Perlu diatur lebih rinci
Janitra menyampaikan, kampanye di media sosial perlu diatur lebih detail. Harus ada batas atas anggaran iklan bagi pasangan calon, partai politik, gabungan partai politik, dan tim kampanye. Ini untuk mengatur agar tak ada pasangan calon yang terlalu dominan dibandingkan dengan pasangan calon lain.
Di samping itu, lanjutnya, harus ada transparansi besaran biaya iklan yang dikeluarkan setiap pasangan calon dalam berkampanye di media sosial. Ini untuk mencegah penyelewengan dana kampanye.
Terkait pendengung atau buzzer, tambah Janitra, bisa membentuk opini publik secara tidak alami. Mereka bisa menggalang gelombang dukungan untuk memilih pasangan calon tertentu atau mengangkat isu tertentu. ”Dalam konteks pemilu, apakah ini dibolehkan atau tidak, masih menjadi perdebatan,” ujarnya.
Hal ini karena sulitnya mengidentifikasi apakah konten pendengung tersebut pesan berbayar atau bukan. Karakter media sosial yang membuka ruang bagi anonimitas membuat verifikasi bertambah rumit. Oleh sebab itu, platform media sosial diminta memperkuat fitur untuk menyaring ”perilaku pengguna tak natural yang terkoordinasi”.
Maharddhika menambahkan, kampanye di media sosial dalam kontestasi politik kian diminati karena menawarkan iklan sejalan dengan perilaku pengguna. Ini membuat materi kampanye lebih sesuai target.
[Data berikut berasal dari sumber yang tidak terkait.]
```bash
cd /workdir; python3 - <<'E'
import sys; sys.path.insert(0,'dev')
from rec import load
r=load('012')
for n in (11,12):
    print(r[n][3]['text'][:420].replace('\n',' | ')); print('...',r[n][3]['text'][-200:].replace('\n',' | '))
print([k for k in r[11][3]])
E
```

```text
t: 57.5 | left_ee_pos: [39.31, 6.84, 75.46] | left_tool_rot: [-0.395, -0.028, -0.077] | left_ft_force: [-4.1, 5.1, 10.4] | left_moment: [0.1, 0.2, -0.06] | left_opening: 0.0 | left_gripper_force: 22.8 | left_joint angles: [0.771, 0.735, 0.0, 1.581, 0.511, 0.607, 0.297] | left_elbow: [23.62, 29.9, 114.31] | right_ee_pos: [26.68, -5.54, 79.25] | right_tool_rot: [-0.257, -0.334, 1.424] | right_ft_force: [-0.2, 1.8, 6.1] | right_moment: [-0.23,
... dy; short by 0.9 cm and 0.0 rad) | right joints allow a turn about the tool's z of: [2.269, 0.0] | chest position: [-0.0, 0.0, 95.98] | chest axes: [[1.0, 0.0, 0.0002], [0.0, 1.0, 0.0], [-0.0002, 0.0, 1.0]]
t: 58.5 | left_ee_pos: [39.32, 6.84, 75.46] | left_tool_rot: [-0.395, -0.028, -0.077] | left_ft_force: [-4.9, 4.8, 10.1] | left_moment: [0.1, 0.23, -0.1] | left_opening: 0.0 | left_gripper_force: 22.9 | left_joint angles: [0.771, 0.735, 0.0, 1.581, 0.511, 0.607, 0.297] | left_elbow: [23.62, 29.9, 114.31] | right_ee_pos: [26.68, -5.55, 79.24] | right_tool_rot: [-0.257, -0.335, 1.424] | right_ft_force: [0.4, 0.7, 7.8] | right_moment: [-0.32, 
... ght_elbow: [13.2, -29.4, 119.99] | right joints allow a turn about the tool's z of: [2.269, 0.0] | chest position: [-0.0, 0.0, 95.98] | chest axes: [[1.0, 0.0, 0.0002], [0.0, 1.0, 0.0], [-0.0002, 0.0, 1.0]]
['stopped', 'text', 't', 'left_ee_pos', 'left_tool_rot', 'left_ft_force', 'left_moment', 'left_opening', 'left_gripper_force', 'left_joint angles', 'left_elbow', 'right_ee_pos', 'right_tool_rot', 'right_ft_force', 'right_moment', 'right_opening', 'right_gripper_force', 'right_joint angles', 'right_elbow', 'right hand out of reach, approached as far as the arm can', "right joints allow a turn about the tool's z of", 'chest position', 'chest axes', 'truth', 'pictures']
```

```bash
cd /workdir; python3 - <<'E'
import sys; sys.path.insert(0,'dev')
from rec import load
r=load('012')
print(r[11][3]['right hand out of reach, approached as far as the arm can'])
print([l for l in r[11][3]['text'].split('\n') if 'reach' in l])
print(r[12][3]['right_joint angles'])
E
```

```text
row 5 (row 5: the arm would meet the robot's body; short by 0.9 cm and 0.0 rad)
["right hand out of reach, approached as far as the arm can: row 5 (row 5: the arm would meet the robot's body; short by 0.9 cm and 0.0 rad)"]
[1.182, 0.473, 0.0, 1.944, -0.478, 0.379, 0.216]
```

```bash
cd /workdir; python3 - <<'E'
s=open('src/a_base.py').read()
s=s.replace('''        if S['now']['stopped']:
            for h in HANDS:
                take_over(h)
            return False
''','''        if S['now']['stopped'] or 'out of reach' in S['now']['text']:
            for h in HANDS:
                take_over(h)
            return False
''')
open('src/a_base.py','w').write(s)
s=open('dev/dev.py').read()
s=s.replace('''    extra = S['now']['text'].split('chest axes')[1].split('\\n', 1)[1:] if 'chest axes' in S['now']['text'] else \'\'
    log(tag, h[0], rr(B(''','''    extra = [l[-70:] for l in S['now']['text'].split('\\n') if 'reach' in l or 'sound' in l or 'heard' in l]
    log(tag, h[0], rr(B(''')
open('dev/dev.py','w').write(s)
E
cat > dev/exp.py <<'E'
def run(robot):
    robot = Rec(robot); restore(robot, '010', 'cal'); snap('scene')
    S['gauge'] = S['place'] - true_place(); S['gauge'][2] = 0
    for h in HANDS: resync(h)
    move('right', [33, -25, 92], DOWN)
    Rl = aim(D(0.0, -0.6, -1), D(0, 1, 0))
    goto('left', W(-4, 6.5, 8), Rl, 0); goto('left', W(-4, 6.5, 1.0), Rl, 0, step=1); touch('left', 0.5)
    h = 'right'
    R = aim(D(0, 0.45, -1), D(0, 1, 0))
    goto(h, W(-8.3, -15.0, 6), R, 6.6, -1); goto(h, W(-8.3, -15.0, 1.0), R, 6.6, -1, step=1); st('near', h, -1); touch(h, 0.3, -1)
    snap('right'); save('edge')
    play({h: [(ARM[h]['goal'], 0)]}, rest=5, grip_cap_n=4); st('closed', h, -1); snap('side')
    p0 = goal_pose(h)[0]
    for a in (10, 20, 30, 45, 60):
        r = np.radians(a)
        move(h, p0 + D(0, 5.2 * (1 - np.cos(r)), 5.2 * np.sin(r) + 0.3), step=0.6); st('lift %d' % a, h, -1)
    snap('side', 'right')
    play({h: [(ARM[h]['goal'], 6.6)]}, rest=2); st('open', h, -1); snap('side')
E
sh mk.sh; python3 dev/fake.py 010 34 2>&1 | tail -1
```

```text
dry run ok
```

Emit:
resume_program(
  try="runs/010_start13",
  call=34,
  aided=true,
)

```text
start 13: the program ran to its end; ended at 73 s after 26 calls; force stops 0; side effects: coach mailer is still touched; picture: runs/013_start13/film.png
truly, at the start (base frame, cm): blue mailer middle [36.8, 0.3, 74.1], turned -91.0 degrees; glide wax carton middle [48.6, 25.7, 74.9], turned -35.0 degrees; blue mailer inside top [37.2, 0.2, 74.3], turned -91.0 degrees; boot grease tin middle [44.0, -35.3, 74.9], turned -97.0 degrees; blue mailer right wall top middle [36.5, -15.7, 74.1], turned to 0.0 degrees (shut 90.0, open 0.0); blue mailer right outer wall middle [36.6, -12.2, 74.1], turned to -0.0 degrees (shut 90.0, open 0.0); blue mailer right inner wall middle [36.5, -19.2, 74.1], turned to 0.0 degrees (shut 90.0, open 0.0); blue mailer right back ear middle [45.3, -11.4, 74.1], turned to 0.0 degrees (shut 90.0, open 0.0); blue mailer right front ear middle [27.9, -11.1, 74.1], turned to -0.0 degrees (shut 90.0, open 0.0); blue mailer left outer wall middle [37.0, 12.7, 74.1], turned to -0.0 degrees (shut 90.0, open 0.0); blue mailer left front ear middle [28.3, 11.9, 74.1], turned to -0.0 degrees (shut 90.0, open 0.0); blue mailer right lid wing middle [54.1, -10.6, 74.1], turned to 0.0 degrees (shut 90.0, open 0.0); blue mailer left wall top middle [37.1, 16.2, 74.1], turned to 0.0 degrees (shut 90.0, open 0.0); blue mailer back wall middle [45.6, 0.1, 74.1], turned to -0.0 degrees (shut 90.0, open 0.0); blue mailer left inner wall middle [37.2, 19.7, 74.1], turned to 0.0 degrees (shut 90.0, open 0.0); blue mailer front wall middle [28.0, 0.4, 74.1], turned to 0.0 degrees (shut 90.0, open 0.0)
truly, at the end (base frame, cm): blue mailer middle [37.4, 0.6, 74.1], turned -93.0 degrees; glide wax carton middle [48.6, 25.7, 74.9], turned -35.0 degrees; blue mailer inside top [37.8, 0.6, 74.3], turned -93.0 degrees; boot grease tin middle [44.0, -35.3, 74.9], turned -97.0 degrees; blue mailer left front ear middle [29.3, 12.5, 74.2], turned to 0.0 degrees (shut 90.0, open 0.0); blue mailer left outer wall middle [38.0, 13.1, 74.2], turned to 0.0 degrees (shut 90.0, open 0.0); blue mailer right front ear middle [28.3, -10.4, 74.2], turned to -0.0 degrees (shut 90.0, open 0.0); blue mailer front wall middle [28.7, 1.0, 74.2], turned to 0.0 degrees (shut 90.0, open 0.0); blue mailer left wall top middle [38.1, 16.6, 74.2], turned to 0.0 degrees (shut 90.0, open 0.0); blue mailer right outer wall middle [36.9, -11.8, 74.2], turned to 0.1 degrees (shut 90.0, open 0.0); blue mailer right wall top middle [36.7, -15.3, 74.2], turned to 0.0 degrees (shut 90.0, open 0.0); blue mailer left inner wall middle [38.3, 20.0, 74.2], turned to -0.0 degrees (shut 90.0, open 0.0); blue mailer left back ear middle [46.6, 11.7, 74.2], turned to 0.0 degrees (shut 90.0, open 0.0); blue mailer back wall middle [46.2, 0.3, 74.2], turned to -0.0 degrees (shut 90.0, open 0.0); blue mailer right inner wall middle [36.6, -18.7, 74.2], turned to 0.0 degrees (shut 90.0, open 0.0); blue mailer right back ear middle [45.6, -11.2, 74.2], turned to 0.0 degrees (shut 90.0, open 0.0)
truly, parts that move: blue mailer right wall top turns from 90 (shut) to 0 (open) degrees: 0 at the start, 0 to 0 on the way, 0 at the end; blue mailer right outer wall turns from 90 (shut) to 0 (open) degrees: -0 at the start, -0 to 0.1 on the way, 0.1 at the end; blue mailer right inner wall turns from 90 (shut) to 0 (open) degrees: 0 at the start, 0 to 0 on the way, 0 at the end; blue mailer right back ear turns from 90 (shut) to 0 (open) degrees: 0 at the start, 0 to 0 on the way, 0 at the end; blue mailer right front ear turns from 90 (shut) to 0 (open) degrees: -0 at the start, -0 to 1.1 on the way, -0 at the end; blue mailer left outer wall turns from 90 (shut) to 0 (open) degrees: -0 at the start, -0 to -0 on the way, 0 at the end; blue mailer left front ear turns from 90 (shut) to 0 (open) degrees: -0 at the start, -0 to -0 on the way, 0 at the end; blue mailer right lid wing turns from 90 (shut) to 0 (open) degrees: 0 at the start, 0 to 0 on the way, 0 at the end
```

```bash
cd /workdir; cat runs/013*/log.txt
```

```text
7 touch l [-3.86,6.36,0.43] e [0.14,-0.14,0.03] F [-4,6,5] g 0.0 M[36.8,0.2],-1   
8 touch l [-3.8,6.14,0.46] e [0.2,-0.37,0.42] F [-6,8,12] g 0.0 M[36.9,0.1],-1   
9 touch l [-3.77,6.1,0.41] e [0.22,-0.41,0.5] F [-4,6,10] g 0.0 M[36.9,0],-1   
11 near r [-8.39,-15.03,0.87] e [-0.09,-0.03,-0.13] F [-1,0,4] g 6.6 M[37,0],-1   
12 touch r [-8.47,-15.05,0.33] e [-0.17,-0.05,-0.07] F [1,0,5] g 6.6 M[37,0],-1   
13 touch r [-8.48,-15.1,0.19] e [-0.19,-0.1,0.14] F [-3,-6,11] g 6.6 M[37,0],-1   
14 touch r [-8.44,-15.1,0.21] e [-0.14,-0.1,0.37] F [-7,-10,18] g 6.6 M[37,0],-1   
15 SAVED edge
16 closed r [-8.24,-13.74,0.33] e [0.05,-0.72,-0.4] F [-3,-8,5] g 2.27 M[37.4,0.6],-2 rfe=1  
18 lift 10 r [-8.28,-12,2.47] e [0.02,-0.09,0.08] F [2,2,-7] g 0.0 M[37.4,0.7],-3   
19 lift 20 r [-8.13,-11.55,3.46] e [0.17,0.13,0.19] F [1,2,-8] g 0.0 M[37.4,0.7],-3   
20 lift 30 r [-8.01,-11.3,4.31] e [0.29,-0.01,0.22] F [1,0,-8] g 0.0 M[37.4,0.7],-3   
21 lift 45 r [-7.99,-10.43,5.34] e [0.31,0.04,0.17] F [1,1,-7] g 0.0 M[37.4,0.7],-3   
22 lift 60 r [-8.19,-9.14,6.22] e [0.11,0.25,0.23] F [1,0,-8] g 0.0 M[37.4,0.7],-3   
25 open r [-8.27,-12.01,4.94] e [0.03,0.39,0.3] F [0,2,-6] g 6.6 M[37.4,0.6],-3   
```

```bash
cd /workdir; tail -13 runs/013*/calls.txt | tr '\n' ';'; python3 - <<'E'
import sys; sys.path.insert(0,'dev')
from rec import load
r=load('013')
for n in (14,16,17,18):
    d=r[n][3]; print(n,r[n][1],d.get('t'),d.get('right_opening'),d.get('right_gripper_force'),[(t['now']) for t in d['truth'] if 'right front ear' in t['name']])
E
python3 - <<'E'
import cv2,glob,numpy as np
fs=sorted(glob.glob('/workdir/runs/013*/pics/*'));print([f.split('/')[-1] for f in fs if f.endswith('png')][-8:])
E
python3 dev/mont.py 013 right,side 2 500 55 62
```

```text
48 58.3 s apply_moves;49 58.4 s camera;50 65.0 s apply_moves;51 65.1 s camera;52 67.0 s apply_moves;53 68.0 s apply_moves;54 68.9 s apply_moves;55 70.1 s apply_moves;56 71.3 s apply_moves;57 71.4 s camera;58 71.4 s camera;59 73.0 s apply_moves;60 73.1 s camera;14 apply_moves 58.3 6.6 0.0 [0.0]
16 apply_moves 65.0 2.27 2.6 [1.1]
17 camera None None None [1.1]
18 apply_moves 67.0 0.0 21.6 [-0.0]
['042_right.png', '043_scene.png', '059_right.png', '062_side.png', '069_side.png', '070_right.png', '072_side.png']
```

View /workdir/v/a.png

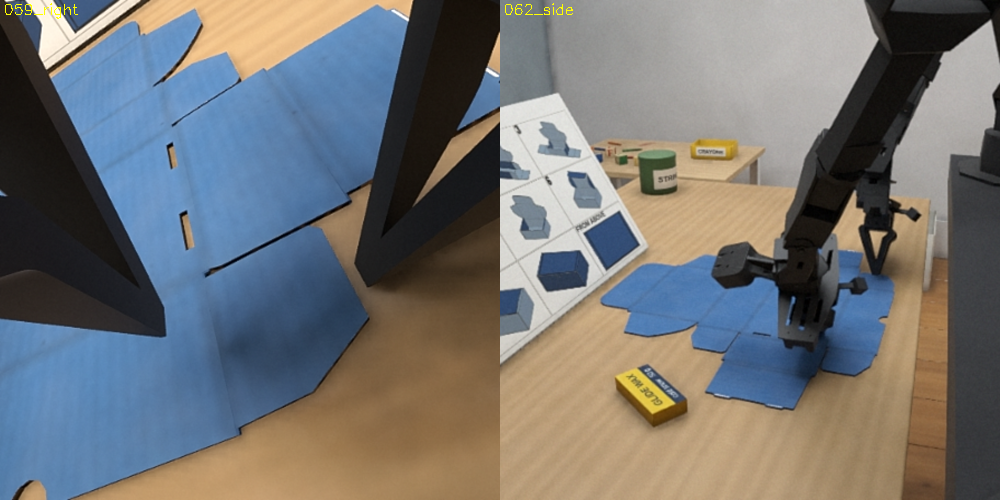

Sayang, menurut Maharddhika, Indonesia belum memiliki regulasi untuk mengatur kerahasiaan data pribadi pengguna media sosial, dalam hal ini calon pemilih. Dengan begitu, akan sulit menagih akuntabilitas dari platform terkait.
Dia menambahkan, informasi mengenai target dari iklan politik yang disasar harus diberitahukan kepada semua pasangan calon. Daftar pihak ketiga atau orang yang menghubungkan antara pasangan calon dan platform aplikasi (agensi iklan) pun harus dibuka kepada publik.
Informasi mengenai target dari iklan politik yang disasar harus diberitahukan kepada semua pasangan calon. Daftar pihak ketiga atau orang yang menghubungkan antara pasangan calon dan platform aplikasi (agensi iklan) pun harus dibuka kepada publik.
Selain perlindungan data pribadi, lanjut Maharddhika, hal yang belum tersentuh oleh regulasi pemilu adalah penggunaan pendengung dalam kampanye politik di media sosial. Untuk itu, pasangan calon harus jujur kepada publik. Jika memang menggunakan jasa pendengung, datanya harus dibuka.